The Sheepshead Bay Stakes is a Grade III American thoroughbred horse race for fillies and mares ages four-years-old and older run over a distance of one and three-eighth miles on the turf scheduled annually in early May at Belmont Park in Elmont, New York.

==History==
The first Sheepshead Bay Handicap was a race run from 1888 through 1910 at the now defunct Sheepshead Bay Race Track at Sheepshead Bay, New York. When the Sheepshead Bay Race Track closed the event was discontinued.

===Renewal Sheepshead Bay Handicap (1957-) ===

The event was revived at the Jamaica Race Course on 26 October 1957 as a six furlong sprint named the Sheepshead Bay Handicap for three-year-olds and older and was won by Be Jeepers in a time 1:112/5 The event was not held in 1958. In 1959 the event was held at Jamaica Race Course for the last time in mid July at a distance of 1 1/8 miles and was won by the 40-1 longshot Greek Star. With the closure of the Jamaica Race Course the event was transferred to Aqueduct Racetrack and held on the new turf track. In 1962 the conditions of the event were change that the event was for fillies and mares three-years-old or older. The event was scheduled to be run on the turf track but was transferred to the dirt and held over a distance of one mile due to cancellation of all turf racing for the rest of their summer meeting after an incident the previous Saturday.

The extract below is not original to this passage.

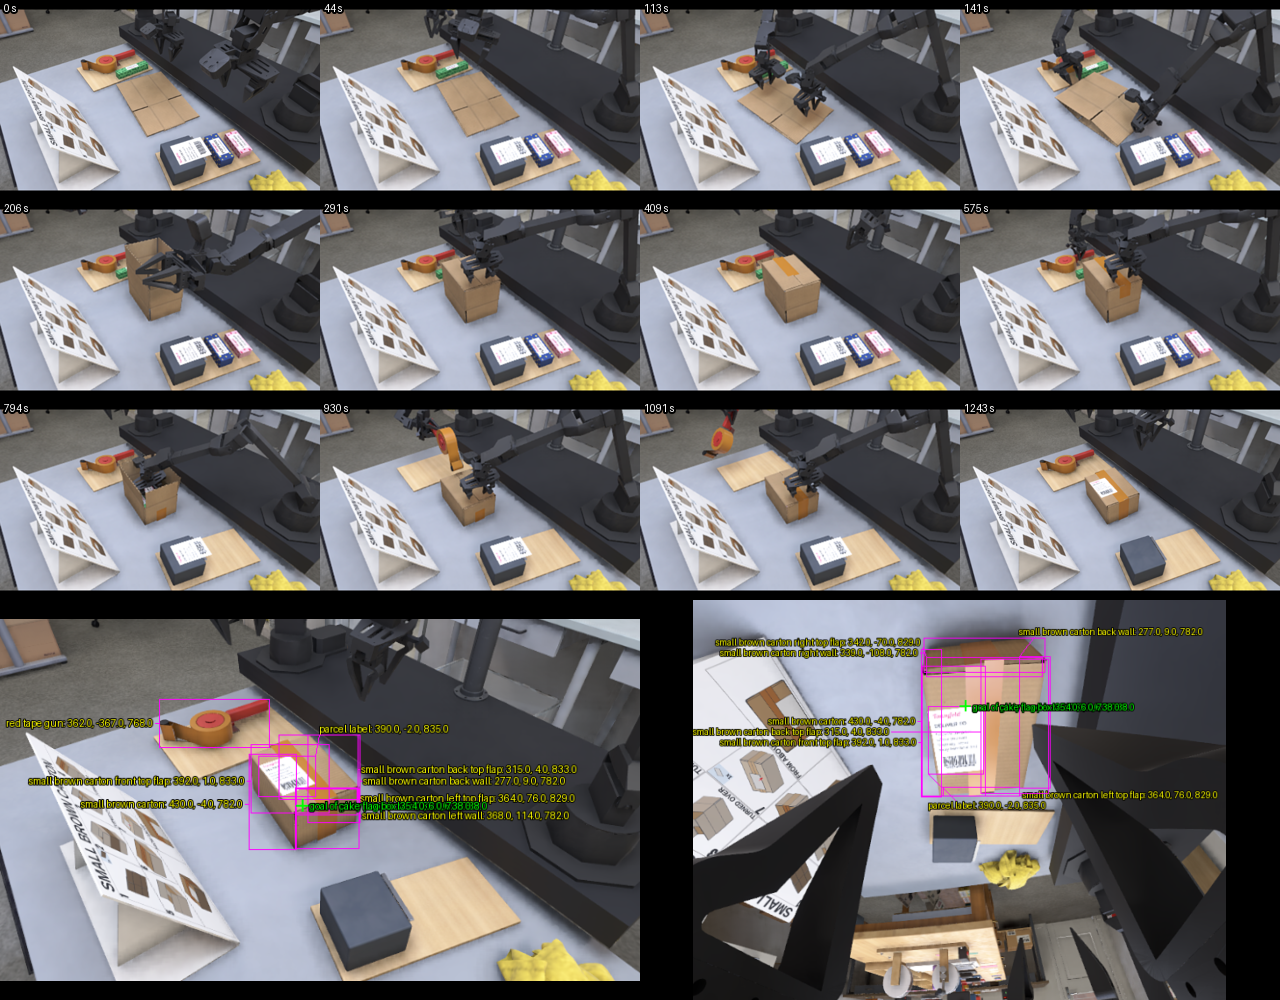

In 1963 the distance of the event was reduced to 1 1/16 miles and was won by the reigning U.S. Champion Three-Year-Old Filly Cicada who carried an imposing weight of 128 pounds winning by a neck over Nubile. Cicada would later be crowned the 1963 U.S. Champion Older Female Horse.

In 1965 the distance of the event was increased to 1 3/16 miles and was run until 1974 at that journey. The event continued to be held in July during Aqueduct's short summer meeting.

The Sheepshead Bay was run in two divisions five times, four times at Aqueduct and after the event was moved permanently to Belmont Park in 1982. In the running of the Second Division of the event in 1970 the winner Pattee Canyon carried a record 132 pounds.

In 1973 the first year the classification system was enacted, the event was set with Grade II status.

The 1974 running was moved of the turf after a week of prolonged wet weather. In 1975 the event was held at Belmont Park over a distance of 1 1/4 miles.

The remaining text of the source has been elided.